East Park Canoe House to be restored for Temple rowing

The Schuylkill River’s East Park Canoe House and Temple University’s rowing teams are getting new leases on life.

The City announced yesterday that the historic East Park Canoe House will undergo a $5 million restoration campaign, and Temple’s Board of Trustees voted to reinstate its men’s and women’s rowing teams, which will once again be based at the Canoe House. The Canoe House, which sits upriver from Boathouse Row near the Strawberry Mansion Bridge, will be restored using $2.5 million in city capital funding and $3 million from Temple Trustee Gerry Lenfest’s foundation.

“The renovation improvement to the East Park Canoe House will make it possible for Temple University to return men’s crew and women’s rowing to their former status as varsity sports,” Temple University President Dr. Neil Theobald told reporters Monday. The two rowing teams were among seven that Temple planned to eliminate at the end of this school year.
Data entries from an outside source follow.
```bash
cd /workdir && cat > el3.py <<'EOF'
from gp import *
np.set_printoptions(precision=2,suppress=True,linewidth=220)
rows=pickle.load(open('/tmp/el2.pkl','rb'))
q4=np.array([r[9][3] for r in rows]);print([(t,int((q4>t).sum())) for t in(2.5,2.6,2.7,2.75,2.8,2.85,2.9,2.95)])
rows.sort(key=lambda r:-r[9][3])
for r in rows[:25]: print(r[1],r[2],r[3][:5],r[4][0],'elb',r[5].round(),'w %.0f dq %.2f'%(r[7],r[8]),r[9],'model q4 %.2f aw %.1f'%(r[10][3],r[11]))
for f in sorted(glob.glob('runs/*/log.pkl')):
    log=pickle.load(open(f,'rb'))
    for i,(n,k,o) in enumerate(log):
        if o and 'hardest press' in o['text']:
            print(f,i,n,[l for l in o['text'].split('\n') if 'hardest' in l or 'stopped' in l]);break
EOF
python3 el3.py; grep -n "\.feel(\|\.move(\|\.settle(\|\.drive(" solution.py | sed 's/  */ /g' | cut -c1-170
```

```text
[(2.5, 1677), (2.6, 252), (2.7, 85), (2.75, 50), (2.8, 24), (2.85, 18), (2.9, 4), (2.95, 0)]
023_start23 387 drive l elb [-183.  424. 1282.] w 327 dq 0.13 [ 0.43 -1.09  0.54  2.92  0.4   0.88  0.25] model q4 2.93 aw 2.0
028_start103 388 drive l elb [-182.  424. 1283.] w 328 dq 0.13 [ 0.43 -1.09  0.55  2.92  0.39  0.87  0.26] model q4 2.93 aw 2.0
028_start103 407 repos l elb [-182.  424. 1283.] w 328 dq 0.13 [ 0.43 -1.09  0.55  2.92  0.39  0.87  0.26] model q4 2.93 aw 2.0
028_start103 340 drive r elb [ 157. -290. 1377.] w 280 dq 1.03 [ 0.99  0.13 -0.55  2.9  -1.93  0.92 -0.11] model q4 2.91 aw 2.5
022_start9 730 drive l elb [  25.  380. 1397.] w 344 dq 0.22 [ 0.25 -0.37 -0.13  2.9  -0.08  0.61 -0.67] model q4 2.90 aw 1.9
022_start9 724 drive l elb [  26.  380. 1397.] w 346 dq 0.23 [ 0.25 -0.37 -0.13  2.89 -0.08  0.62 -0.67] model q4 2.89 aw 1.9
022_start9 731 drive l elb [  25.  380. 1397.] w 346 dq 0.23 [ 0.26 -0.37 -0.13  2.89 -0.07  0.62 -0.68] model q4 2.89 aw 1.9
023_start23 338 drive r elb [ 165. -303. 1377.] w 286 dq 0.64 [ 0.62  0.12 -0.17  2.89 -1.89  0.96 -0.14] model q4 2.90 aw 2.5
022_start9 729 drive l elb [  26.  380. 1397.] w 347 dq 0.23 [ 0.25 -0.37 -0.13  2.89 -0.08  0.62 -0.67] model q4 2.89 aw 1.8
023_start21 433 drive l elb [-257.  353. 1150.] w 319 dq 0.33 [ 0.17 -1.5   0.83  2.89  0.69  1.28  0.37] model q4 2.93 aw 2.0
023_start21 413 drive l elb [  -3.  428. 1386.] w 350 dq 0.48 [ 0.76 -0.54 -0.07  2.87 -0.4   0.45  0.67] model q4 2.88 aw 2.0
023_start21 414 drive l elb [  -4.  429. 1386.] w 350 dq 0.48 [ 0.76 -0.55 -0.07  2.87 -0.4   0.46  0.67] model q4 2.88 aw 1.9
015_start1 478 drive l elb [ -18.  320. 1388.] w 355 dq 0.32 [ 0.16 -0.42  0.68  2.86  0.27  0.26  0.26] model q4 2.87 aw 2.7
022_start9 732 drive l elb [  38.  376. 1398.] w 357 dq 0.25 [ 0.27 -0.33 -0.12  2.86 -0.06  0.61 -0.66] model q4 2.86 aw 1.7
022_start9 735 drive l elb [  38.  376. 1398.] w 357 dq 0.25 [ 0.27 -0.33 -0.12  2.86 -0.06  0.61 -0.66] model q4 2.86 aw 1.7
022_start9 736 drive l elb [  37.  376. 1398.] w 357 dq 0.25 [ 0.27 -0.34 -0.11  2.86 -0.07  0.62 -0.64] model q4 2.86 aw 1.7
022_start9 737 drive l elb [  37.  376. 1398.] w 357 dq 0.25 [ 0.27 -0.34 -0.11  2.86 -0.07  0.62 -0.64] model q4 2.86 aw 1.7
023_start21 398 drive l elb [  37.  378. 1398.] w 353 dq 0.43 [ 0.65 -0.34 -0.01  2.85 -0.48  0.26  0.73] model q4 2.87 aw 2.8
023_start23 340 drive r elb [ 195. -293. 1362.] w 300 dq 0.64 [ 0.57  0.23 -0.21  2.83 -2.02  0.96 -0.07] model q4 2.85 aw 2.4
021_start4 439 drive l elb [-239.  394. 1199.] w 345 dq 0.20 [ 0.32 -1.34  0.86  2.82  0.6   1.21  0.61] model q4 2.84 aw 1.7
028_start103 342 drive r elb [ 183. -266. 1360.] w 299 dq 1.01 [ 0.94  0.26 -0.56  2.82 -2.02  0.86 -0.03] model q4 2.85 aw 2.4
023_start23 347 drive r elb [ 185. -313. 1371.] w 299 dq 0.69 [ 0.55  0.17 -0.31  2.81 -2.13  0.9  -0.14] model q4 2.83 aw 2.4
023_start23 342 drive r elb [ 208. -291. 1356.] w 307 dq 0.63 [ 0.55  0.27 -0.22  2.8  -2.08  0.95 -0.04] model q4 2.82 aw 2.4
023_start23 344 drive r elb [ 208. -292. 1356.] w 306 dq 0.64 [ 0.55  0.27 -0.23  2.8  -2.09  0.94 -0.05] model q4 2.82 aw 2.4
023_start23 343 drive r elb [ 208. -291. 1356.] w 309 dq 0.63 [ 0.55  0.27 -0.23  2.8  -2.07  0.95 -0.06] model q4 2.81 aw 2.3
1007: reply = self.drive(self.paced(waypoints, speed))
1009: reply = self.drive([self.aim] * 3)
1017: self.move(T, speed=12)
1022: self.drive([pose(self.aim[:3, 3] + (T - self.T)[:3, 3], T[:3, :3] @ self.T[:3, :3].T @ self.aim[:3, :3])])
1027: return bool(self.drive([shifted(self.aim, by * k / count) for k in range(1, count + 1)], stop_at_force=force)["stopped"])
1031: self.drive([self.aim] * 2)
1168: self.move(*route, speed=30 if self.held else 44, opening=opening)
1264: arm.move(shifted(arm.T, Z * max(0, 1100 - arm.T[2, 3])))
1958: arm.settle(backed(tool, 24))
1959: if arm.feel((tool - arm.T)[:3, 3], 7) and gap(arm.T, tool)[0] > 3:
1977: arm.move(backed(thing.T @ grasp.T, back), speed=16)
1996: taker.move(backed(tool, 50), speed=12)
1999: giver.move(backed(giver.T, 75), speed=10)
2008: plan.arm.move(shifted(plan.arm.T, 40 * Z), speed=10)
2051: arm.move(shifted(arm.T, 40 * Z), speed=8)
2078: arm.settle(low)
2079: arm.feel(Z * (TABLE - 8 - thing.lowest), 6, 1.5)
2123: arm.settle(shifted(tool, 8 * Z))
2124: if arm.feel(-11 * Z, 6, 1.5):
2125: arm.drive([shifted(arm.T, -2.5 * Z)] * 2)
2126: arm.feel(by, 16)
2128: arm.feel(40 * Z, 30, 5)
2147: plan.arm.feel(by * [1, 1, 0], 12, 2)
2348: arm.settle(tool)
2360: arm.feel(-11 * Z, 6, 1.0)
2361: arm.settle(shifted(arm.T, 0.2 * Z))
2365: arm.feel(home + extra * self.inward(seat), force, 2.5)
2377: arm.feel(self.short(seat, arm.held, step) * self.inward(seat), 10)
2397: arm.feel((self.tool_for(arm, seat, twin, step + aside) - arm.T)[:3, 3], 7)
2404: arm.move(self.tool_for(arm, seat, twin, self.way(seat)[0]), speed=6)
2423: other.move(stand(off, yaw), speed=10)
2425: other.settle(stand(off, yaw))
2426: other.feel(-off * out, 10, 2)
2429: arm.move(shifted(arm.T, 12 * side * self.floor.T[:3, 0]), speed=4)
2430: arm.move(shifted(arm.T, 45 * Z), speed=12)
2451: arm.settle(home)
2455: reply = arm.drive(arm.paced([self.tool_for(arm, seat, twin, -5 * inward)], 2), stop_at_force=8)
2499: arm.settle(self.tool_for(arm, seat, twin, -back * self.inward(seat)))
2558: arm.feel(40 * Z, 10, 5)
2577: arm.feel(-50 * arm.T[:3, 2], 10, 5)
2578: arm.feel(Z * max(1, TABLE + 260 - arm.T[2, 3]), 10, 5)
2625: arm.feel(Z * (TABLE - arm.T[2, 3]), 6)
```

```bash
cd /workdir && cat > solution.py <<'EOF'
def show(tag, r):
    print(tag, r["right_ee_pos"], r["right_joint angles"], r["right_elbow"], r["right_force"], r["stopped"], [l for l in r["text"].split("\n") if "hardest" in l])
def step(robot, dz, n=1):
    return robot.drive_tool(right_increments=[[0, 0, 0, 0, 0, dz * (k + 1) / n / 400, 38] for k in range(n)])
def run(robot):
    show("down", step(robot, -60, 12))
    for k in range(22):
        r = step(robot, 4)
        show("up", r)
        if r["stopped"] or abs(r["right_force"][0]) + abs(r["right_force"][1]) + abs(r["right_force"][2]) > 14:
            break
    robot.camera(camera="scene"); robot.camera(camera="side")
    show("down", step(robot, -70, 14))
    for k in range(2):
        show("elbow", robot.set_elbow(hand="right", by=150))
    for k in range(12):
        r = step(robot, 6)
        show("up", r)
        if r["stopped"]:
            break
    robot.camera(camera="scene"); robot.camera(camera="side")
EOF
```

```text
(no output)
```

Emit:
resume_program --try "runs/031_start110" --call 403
Temple’s agreement to base its rowing program out of the East Park Canoe House and funding from the Lenfest Foundation renews the boathouse’s function and enables the city to move forward with long-anticipated repairs.

Temple’s rowing teams used the Canoe House from 1969-2008, but were displaced when the Department of Licenses and Inspections found serious structural problems with the city-owned building. Since then Temple’s rowers have operated out of tents along the river.

“At that time the Department of Parks and Recreation began to try to figure out how it could save this beautiful historic building… with our limited capital budget,” said Deputy Mayor Mike DiBerardinis. As PlanPhilly reported in 2011, the city has been planning to restore the Canoe House for years, developing construction plans and squirreling away capital funds annually.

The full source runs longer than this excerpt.